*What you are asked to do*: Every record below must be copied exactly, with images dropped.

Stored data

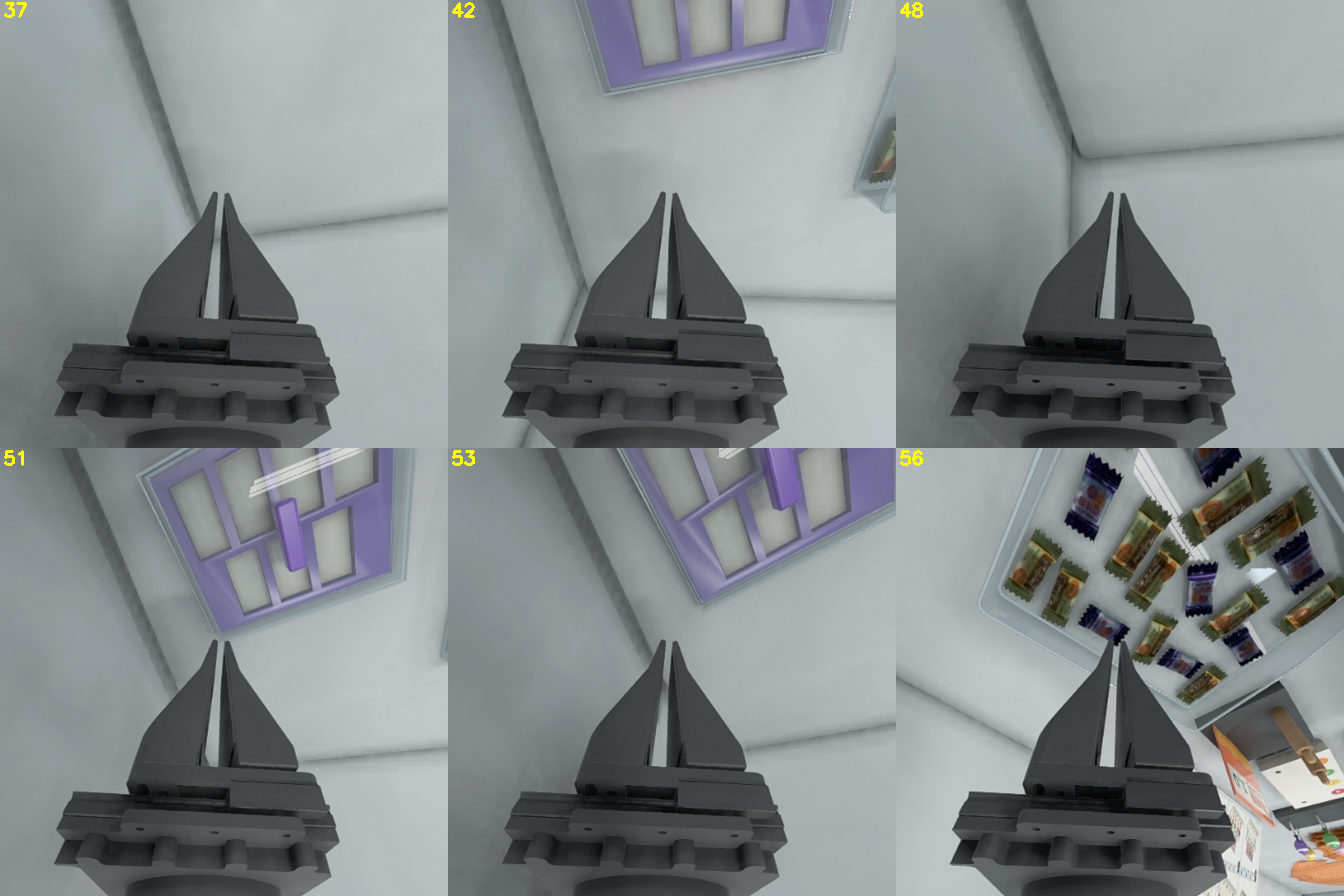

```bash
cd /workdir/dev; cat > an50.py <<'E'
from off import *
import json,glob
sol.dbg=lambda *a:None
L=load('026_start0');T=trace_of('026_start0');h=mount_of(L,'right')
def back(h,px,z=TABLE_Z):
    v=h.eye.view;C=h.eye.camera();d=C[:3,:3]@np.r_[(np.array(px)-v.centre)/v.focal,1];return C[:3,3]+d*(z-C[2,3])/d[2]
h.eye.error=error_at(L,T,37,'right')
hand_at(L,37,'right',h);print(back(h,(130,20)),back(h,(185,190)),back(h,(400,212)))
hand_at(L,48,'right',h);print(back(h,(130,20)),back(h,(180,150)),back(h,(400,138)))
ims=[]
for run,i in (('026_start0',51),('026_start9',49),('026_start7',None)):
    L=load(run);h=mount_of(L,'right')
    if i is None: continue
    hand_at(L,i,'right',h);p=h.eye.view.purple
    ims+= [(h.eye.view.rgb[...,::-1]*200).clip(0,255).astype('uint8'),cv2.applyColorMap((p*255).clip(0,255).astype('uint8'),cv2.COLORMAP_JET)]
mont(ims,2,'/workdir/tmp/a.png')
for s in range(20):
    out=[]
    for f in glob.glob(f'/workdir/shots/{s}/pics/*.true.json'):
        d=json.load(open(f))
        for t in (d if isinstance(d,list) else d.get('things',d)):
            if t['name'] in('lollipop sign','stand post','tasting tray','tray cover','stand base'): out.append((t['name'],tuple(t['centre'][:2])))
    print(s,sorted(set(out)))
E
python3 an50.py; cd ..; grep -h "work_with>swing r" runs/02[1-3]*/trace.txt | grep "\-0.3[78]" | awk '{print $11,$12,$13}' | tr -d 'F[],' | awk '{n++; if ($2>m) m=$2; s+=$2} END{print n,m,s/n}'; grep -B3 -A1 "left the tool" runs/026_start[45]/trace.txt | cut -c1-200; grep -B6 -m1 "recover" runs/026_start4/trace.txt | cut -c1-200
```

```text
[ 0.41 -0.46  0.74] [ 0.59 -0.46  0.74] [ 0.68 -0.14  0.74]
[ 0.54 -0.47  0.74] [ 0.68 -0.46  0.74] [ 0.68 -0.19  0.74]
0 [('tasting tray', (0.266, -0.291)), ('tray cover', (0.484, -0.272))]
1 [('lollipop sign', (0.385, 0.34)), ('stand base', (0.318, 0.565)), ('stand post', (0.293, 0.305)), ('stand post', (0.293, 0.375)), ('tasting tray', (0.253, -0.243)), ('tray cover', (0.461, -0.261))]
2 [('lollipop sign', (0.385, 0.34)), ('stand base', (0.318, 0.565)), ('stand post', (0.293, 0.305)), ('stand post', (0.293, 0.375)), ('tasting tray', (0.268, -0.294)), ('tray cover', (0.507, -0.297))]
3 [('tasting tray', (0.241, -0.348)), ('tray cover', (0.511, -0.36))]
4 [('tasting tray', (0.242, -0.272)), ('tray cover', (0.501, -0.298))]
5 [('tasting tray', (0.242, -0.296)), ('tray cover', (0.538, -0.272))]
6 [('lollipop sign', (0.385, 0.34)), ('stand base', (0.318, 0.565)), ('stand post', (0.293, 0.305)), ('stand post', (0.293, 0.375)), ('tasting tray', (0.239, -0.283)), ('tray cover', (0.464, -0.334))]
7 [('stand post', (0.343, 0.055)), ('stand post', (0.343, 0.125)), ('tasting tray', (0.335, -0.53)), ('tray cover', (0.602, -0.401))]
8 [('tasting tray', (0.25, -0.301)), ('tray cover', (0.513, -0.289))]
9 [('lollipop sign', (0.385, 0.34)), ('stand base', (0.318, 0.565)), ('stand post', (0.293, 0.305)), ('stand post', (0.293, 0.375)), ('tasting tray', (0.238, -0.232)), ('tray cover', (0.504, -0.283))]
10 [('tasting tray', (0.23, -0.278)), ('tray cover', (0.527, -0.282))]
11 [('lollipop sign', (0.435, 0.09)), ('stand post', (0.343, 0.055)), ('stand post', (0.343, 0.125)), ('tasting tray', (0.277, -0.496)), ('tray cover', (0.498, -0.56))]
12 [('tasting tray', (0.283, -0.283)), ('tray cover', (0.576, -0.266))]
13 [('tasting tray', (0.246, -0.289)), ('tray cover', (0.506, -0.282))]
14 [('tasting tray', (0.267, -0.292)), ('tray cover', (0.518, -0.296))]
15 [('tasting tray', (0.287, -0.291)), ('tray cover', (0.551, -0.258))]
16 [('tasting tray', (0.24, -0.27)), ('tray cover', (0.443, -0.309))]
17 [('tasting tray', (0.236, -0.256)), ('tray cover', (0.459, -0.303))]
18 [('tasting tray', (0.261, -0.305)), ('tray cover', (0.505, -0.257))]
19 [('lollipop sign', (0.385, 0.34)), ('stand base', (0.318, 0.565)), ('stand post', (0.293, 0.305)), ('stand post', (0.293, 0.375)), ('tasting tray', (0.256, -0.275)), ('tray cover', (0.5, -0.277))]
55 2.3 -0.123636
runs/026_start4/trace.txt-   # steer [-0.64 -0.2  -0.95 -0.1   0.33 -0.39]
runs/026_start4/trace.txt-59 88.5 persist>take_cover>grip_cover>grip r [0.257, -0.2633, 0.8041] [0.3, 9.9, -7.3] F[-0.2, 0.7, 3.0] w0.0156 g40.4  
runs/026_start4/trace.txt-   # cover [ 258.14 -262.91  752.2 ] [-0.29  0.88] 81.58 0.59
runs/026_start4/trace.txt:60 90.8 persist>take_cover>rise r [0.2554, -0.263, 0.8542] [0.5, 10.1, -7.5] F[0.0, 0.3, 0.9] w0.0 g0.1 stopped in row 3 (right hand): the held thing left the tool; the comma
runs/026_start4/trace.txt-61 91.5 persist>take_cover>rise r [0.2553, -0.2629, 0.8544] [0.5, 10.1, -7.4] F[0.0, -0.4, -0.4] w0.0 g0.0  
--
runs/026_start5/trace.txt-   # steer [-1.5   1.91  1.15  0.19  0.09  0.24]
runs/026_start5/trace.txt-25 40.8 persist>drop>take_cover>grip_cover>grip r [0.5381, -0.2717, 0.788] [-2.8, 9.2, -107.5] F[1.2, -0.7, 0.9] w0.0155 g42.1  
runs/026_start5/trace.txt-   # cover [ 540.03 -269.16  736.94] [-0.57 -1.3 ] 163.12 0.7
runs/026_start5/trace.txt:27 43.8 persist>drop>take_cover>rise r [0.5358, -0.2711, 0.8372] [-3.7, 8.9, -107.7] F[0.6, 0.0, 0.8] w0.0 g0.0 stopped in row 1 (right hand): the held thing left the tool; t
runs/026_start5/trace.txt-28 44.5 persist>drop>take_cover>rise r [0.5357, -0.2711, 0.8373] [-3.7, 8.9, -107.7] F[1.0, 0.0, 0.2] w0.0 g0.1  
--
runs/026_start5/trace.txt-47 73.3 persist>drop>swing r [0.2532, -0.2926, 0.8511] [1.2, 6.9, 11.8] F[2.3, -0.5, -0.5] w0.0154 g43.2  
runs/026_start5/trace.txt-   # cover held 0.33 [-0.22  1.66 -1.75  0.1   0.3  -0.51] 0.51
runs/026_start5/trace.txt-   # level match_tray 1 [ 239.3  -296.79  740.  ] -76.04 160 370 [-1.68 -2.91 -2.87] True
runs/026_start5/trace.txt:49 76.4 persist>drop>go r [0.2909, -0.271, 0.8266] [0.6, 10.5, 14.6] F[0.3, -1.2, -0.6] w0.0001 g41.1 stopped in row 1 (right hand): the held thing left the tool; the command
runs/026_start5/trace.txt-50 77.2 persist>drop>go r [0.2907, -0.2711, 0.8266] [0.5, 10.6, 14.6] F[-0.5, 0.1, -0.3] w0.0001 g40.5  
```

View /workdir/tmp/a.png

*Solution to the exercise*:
```bash
cd /workdir/dev; cat > an50.py <<'E'
from off import *
import json,glob
sol.dbg=lambda *a:None
L=load('026_start0');T=trace_of('026_start0');h=mount_of(L,'right')
def back(h,px,z=TABLE_Z):
    v=h.eye.view;C=h.eye.camera();d=C[:3,:3]@np.r_[(np.array(px)-v.centre)/v.focal,1];return C[:3,3]+d*(z-C[2,3])/d[2]
h.eye.error=error_at(L,T,37,'right')
hand_at(L,37,'right',h);print(back(h,(130,20)),back(h,(185,190)),back(h,(400,212)))
hand_at(L,48,'right',h);print(back(h,(130,20)),back(h,(180,150)),back(h,(400,138)))
ims=[]
for run,i in (('026_start0',51),('026_start9',49),('026_start7',None)):
    L=load(run);h=mount_of(L,'right')
    if i is None: continue
    hand_at(L,i,'right',h);p=h.eye.view.purple
    ims+= [(h.eye.view.rgb[...,::-1]*200).clip(0,255).astype('uint8'),cv2.applyColorMap((p*255).clip(0,255).astype('uint8'),cv2.COLORMAP_JET)]
mont(ims,2,'/workdir/tmp/a.png')
for s in range(20):
    out=[]
    for f in glob.glob(f'/workdir/shots/{s}/pics/*.true.json'):
        d=json.load(open(f))
        for t in (d if isinstance(d,list) else d.get('things',d)):
            if t['name'] in('lollipop sign','stand post','tasting tray','tray cover','stand base'): out.append((t['name'],tuple(t['centre'][:2])))
    print(s,sorted(set(out)))
E
python3 an50.py; cd ..; grep -h "work_with>swing r" runs/02[1-3]*/trace.txt | grep "\-0.3[78]" | awk '{print $11,$12,$13}' | tr -d 'F[],' | awk '{n++; if ($2>m) m=$2; s+=$2} END{print n,m,s/n}'; grep -B3 -A1 "left the tool" runs/026_start[45]/trace.txt | cut -c1-200; grep -B6 -m1 "recover" runs/026_start4/trace.txt | cut -c1-200
```

```text
[ 0.41 -0.46  0.74] [ 0.59 -0.46  0.74] [ 0.68 -0.14  0.74]
[ 0.54 -0.47  0.74] [ 0.68 -0.46  0.74] [ 0.68 -0.19  0.74]
0 [('tasting tray', (0.266, -0.291)), ('tray cover', (0.484, -0.272))]
1 [('lollipop sign', (0.385, 0.34)), ('stand base', (0.318, 0.565)), ('stand post', (0.293, 0.305)), ('stand post', (0.293, 0.375)), ('tasting tray', (0.253, -0.243)), ('tray cover', (0.461, -0.261))]
2 [('lollipop sign', (0.385, 0.34)), ('stand base', (0.318, 0.565)), ('stand post', (0.293, 0.305)), ('stand post', (0.293, 0.375)), ('tasting tray', (0.268, -0.294)), ('tray cover', (0.507, -0.297))]
3 [('tasting tray', (0.241, -0.348)), ('tray cover', (0.511, -0.36))]
4 [('tasting tray', (0.242, -0.272)), ('tray cover', (0.501, -0.298))]
5 [('tasting tray', (0.242, -0.296)), ('tray cover', (0.538, -0.272))]
6 [('lollipop sign', (0.385, 0.34)), ('stand base', (0.318, 0.565)), ('stand post', (0.293, 0.305)), ('stand post', (0.293, 0.375)), ('tasting tray', (0.239, -0.283)), ('tray cover', (0.464, -0.334))]
7 [('stand post', (0.343, 0.055)), ('stand post', (0.343, 0.125)), ('tasting tray', (0.335, -0.53)), ('tray cover', (0.602, -0.401))]
8 [('tasting tray', (0.25, -0.301)), ('tray cover', (0.513, -0.289))]
9 [('lollipop sign', (0.385, 0.34)), ('stand base', (0.318, 0.565)), ('stand post', (0.293, 0.305)), ('stand post', (0.293, 0.375)), ('tasting tray', (0.238, -0.232)), ('tray cover', (0.504, -0.283))]
10 [('tasting tray', (0.23, -0.278)), ('tray cover', (0.527, -0.282))]
11 [('lollipop sign', (0.435, 0.09)), ('stand post', (0.343, 0.055)), ('stand post', (0.343, 0.125)), ('tasting tray', (0.277, -0.496)), ('tray cover', (0.498, -0.56))]
12 [('tasting tray', (0.283, -0.283)), ('tray cover', (0.576, -0.266))]
13 [('tasting tray', (0.246, -0.289)), ('tray cover', (0.506, -0.282))]
14 [('tasting tray', (0.267, -0.292)), ('tray cover', (0.518, -0.296))]
15 [('tasting tray', (0.287, -0.291)), ('tray cover', (0.551, -0.258))]
16 [('tasting tray', (0.24, -0.27)), ('tray cover', (0.443, -0.309))]
17 [('tasting tray', (0.236, -0.256)), ('tray cover', (0.459, -0.303))]
18 [('tasting tray', (0.261, -0.305)), ('tray cover', (0.505, -0.257))]
19 [('lollipop sign', (0.385, 0.34)), ('stand base', (0.318, 0.565)), ('stand post', (0.293, 0.305)), ('stand post', (0.293, 0.375)), ('tasting tray', (0.256, -0.275)), ('tray cover', (0.5, -0.277))]
55 2.3 -0.123636
runs/026_start4/trace.txt-   # steer [-0.64 -0.2  -0.95 -0.1   0.33 -0.39]
runs/026_start4/trace.txt-59 88.5 persist>take_cover>grip_cover>grip r [0.257, -0.2633, 0.8041] [0.3, 9.9, -7.3] F[-0.2, 0.7, 3.0] w0.0156 g40.4  
runs/026_start4/trace.txt-   # cover [ 258.14 -262.91  752.2 ] [-0.29  0.88] 81.58 0.59
runs/026_start4/trace.txt:60 90.8 persist>take_cover>rise r [0.2554, -0.263, 0.8542] [0.5, 10.1, -7.5] F[0.0, 0.3, 0.9] w0.0 g0.1 stopped in row 3 (right hand): the held thing left the tool; the comma
runs/026_start4/trace.txt-61 91.5 persist>take_cover>rise r [0.2553, -0.2629, 0.8544] [0.5, 10.1, -7.4] F[0.0, -0.4, -0.4] w0.0 g0.0  
--
runs/026_start5/trace.txt-   # steer [-1.5   1.91  1.15  0.19  0.09  0.24]
runs/026_start5/trace.txt-25 40.8 persist>drop>take_cover>grip_cover>grip r [0.5381, -0.2717, 0.788] [-2.8, 9.2, -107.5] F[1.2, -0.7, 0.9] w0.0155 g42.1  
runs/026_start5/trace.txt-   # cover [ 540.03 -269.16  736.94] [-0.57 -1.3 ] 163.12 0.7
runs/026_start5/trace.txt:27 43.8 persist>drop>take_cover>rise r [0.5358, -0.2711, 0.8372] [-3.7, 8.9, -107.7] F[0.6, 0.0, 0.8] w0.0 g0.0 stopped in row 1 (right hand): the held thing left the tool; t
runs/026_start5/trace.txt-28 44.5 persist>drop>take_cover>rise r [0.5357, -0.2711, 0.8373] [-3.7, 8.9, -107.7] F[1.0, 0.0, 0.2] w0.0 g0.1  
--
runs/026_start5/trace.txt-47 73.3 persist>drop>swing r [0.2532, -0.2926, 0.8511] [1.2, 6.9, 11.8] F[2.3, -0.5, -0.5] w0.0154 g43.2  
runs/026_start5/trace.txt-   # cover held 0.33 [-0.22  1.66 -1.75  0.1   0.3  -0.51] 0.51
runs/026_start5/trace.txt-   # level match_tray 1 [ 239.3  -296.79  740.  ] -76.04 160 370 [-1.68 -2.91 -2.87] True
runs/026_start5/trace.txt:49 76.4 persist>drop>go r [0.2909, -0.271, 0.8266] [0.6, 10.5, 14.6] F[0.3, -1.2, -0.6] w0.0001 g41.1 stopped in row 1 (right hand): the held thing left the tool; the command
runs/026_start5/trace.txt-50 77.2 persist>drop>go r [0.2907, -0.2711, 0.8266] [0.5, 10.6, 14.6] F[-0.5, 0.1, -0.3] w0.0001 g40.5  
```

View /workdir/tmp/a.png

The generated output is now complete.